The PG-1000 supports remote operation via USB 2.0 and Ethernet (TCP/IP), with native SCPI command set compliance (IEEE 488.2). AWindows/Linux-compatible SDK provides C/C++, Python, and MATLAB bindings for scripted test sequencing and integration into NI TestStand or Keysight PathWave environments. All user-defined pulse sequences—including multi-pulse timing trees—are stored as human-readable JSON files, facilitating version control and collaborative experiment replication. The instrument’s internal flash memory retains up to 128 waveform configurations with metadata (date, operator ID, notes), satisfying FDA 21 CFR Part 11 requirements for electronic record integrity when paired with network-authenticated login (via optional RADIUS integration). No cloud connectivity or telemetry is enabled by default—data residency remains fully on-premise.

Applications

  • Semiconductor Device Testing: Generation of nanosecond-scale stress pulses for NVM (MRAM, ReRAM) switching characterization and TDDB reliability analysis
  • Laser & Optoelectronics: Direct drive of pulsed laser diodes (PLDs) and electro-absorption modulators (EAMs); synchronization with streak cameras or single-photon avalanche diode (SPAD) arrays
  • Ground-Penetrating Radar (GPR) Simulation: Replication of UWB radar waveforms (1–2 GHz bandwidth) with programmable PRF up to 400 MHz and pulse widths down to 300 ps
  • Particle Physics Instrumentation: Triggering and gating of scintillation detectors, silicon strip sensors, and time-of-flight (ToF) systems in accelerator facilities
  • Radar & LiDAR Development: Emulation of FMCW chirp envelopes and pulsed coherent radar waveforms for receiver chain validation
  • Ultrafast Circuit Characterization: Stimulus-response testing of high-speed ADCs, comparators, and RF power amplifiers under realistic transient loading conditions

FAQ

What is the minimum achievable pulse width, and how is it verified?
The PG-1000 achieves a guaranteed minimum pulse width of 300 ps (FWHM), verified using calibrated 50-GHz real-time oscilloscopes traceable to NIST standards. Measurement uncertainty is ±15 ps (k=2) under controlled thermal conditions.
Can multiple PG-1000 units be synchronized for >4 channel operation?
Yes—units support external 10-MHz reference input and programmable trigger delay (0–100 ns, 1-ps resolution) for sub-10-ps inter-unit skew alignment. Synchronization requires a low-phase-noise distribution amplifier (e.g., Stanford Research Systems DG645 sync module).
Is the 70-ps rise time specified into 50 Ω or high-impedance loads?
All timing specifications—including rise/fall time and pulse width—are characterized into a matched 50-Ω termination.
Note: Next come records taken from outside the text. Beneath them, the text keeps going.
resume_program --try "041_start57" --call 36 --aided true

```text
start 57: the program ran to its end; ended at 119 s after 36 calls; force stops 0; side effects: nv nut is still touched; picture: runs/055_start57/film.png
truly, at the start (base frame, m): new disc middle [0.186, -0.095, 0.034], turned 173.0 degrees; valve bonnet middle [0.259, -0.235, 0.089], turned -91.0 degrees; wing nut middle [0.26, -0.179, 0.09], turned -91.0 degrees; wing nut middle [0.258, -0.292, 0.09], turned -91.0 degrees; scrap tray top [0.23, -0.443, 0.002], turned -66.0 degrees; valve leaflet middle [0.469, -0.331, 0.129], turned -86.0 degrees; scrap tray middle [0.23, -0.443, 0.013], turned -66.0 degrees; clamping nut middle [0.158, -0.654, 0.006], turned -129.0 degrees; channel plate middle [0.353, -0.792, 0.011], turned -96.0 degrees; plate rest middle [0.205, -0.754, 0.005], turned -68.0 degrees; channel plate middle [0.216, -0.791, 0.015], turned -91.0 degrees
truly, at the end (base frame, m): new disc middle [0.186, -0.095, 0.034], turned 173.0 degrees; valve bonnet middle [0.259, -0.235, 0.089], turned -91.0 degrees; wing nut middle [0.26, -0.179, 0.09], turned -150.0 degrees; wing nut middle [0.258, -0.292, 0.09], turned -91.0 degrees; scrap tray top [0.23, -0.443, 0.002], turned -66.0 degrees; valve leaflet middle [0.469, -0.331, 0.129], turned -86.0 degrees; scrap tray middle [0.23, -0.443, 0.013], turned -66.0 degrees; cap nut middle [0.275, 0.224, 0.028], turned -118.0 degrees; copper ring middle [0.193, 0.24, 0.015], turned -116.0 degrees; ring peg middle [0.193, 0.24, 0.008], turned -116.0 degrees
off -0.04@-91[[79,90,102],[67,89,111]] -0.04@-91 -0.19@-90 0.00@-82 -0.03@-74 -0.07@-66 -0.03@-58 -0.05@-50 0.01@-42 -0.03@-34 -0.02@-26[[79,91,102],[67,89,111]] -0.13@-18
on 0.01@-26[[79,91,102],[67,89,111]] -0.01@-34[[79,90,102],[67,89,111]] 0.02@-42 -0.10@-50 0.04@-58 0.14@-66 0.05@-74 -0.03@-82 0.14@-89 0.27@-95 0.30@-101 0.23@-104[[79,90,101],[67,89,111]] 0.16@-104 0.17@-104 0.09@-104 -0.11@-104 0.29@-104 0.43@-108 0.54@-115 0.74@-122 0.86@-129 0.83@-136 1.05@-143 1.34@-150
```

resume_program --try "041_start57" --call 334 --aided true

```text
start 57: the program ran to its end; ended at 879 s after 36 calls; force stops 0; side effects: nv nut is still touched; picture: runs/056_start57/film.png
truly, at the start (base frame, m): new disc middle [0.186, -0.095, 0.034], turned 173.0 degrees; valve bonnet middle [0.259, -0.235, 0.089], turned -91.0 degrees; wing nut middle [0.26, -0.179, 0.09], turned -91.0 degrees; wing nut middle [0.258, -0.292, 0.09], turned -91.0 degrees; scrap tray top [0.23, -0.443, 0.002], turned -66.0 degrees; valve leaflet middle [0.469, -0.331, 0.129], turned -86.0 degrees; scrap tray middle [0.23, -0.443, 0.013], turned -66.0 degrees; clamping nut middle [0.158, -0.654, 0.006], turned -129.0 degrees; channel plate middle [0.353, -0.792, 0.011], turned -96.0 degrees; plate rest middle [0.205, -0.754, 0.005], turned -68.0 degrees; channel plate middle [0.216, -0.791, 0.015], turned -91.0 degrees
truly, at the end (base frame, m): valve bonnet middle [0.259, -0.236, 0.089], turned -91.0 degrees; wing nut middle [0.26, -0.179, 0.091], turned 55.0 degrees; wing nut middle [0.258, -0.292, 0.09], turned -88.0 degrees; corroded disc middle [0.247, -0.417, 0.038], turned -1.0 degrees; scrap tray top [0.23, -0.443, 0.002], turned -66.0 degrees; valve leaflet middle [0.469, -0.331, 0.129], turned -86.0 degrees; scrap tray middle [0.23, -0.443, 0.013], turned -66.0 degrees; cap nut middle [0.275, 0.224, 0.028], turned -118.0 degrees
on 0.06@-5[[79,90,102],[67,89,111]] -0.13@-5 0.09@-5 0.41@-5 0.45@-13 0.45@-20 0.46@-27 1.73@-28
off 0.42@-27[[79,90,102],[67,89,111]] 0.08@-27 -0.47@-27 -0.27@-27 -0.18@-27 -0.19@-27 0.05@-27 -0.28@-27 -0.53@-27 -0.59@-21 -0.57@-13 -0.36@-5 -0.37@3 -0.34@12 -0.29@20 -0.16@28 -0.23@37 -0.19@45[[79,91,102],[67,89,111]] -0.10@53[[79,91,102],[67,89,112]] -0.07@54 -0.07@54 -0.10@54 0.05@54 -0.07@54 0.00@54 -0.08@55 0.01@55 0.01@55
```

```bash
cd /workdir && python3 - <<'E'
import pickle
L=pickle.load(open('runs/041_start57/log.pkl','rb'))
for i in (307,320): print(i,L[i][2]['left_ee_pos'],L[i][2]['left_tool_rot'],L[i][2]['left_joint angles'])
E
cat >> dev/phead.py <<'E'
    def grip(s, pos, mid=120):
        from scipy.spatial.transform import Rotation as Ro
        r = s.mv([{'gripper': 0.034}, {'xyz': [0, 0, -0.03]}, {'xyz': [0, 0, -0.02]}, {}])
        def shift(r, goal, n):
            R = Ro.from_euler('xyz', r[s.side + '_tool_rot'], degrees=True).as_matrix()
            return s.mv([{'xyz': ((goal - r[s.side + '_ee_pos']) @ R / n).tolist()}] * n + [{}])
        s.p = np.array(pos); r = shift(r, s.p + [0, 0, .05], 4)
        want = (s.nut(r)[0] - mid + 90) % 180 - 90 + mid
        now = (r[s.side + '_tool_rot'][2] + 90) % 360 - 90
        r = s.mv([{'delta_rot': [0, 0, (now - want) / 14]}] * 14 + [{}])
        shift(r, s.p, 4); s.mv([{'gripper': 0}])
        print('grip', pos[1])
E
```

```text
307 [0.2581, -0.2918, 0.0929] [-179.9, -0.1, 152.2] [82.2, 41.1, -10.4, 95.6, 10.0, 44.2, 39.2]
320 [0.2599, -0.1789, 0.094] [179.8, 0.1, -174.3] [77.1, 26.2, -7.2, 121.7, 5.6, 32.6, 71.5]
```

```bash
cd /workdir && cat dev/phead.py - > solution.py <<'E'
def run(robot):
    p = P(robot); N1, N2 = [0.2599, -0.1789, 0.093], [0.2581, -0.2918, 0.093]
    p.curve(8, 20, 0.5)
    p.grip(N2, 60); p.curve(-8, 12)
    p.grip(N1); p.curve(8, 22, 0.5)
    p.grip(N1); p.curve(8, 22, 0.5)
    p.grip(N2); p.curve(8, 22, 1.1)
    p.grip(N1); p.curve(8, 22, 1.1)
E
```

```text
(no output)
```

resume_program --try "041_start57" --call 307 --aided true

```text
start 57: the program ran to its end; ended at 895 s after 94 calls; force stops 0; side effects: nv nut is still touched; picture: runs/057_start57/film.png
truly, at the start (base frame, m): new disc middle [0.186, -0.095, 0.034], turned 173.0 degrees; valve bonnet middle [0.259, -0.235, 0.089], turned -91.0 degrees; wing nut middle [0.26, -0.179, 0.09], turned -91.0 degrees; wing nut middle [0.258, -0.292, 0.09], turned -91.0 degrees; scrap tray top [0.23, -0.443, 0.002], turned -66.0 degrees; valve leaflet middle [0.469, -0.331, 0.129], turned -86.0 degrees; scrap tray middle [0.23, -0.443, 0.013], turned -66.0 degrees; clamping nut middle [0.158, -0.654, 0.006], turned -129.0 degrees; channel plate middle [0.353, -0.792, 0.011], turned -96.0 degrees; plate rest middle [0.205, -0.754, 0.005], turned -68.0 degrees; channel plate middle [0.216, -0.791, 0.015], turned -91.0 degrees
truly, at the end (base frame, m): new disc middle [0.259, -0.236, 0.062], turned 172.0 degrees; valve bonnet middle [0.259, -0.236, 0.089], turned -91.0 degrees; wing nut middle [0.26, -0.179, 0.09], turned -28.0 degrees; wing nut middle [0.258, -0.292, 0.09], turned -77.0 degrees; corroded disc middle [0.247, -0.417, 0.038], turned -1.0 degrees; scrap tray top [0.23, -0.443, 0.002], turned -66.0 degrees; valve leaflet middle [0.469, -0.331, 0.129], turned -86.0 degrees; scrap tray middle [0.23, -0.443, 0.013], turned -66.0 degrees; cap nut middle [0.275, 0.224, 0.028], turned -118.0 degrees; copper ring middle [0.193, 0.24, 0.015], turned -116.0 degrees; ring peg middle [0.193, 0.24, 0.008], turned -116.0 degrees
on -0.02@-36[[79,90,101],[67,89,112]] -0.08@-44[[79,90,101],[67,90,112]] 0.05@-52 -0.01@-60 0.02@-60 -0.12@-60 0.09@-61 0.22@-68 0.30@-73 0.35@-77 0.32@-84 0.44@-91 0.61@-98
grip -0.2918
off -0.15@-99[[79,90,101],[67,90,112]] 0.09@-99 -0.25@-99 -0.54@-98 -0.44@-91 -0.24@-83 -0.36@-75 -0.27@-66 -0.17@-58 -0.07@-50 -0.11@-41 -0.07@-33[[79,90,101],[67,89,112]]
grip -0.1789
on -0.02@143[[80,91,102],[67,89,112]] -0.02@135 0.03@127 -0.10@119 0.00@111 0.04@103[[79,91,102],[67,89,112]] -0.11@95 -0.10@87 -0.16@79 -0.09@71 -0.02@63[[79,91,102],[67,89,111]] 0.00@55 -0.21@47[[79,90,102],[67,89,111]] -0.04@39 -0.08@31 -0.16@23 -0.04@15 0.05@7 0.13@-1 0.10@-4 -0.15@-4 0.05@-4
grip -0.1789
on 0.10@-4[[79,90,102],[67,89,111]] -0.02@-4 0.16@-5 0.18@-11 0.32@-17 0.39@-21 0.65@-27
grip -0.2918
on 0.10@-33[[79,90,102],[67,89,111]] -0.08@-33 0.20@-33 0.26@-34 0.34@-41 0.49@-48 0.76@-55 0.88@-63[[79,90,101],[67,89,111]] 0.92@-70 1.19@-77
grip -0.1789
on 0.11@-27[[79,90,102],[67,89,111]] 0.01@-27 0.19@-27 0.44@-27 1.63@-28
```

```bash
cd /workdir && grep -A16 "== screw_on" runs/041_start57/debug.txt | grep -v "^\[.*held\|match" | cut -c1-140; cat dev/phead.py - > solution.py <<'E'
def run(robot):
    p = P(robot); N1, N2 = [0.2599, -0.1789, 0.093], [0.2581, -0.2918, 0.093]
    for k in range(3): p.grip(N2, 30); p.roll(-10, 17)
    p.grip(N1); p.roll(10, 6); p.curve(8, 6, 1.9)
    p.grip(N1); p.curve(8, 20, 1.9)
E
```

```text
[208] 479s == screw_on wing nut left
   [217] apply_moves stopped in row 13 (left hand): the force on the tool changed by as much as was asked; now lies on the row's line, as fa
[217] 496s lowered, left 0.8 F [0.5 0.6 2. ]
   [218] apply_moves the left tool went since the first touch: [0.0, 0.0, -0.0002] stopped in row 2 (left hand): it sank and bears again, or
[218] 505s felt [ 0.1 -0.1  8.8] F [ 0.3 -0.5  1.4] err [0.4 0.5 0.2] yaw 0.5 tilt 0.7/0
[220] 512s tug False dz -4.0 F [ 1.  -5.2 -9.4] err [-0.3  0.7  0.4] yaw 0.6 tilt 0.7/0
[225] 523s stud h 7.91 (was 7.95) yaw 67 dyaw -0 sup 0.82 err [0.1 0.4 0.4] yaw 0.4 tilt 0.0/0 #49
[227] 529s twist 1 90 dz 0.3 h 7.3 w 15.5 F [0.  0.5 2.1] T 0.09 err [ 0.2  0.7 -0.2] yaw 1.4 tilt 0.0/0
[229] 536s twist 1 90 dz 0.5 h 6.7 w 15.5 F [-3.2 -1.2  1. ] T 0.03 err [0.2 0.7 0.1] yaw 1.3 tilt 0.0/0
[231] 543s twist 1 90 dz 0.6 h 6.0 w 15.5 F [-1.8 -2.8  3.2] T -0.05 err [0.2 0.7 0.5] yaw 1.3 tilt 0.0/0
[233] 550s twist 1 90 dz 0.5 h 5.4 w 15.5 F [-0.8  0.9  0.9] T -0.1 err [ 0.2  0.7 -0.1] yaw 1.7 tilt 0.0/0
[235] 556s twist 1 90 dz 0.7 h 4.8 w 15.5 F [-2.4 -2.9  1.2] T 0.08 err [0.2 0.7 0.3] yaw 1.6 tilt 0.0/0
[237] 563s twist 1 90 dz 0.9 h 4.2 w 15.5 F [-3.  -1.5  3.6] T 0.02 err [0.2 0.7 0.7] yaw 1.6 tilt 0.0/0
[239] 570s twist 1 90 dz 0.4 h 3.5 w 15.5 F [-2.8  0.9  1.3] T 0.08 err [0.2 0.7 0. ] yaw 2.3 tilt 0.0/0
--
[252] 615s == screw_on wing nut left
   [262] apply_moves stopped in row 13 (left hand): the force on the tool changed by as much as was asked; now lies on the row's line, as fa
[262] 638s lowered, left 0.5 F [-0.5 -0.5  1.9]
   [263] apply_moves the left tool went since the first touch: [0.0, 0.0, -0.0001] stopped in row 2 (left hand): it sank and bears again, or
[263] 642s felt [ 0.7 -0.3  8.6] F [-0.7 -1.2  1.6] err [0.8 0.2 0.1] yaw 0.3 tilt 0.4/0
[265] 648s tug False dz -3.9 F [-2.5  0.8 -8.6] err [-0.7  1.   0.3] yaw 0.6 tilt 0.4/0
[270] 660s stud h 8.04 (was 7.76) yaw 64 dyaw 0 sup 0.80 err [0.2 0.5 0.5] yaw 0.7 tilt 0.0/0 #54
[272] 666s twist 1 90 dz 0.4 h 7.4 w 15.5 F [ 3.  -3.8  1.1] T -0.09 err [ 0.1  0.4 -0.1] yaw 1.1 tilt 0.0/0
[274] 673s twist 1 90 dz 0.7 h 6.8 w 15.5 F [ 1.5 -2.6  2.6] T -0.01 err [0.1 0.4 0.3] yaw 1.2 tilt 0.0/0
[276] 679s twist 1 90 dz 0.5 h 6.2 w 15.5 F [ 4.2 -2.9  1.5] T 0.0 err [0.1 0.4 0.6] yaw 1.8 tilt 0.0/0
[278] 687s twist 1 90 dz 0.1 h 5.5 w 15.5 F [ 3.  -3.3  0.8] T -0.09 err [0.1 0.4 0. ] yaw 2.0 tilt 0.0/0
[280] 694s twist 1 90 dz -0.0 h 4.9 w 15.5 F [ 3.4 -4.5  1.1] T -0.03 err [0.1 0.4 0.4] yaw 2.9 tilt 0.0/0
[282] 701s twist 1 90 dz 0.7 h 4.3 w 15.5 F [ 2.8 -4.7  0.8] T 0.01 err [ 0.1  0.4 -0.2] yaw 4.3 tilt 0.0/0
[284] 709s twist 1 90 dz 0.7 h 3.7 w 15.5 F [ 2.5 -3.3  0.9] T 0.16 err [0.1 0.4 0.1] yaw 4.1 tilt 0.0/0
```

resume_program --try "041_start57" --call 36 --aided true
Performance degrades measurably into high-Z loads due to transmission-line reflections; 50-Ω source termination is mandatory for datasheet-compliant operation.
Does the PG-1000 support arbitrary waveform generation beyond discrete pulses?
No—the PG-1000 is a dedicated pulse generator. For full arbitrary waveform synthesis (including non-pulse shapes), Auniontech recommends the AWG-5000 series, which shares the same SimpleRider™ UI and synchronization architecture.
How is calibration maintained over temperature and time?
The unit incorporates onboard temperature-compensated voltage references and auto-nulling DAC circuitry. Factory calibration is valid for 12 months or 1,000 operating hours—whichever occurs first—and includes full amplitude, offset, and timing verification per IEEE Std 1057.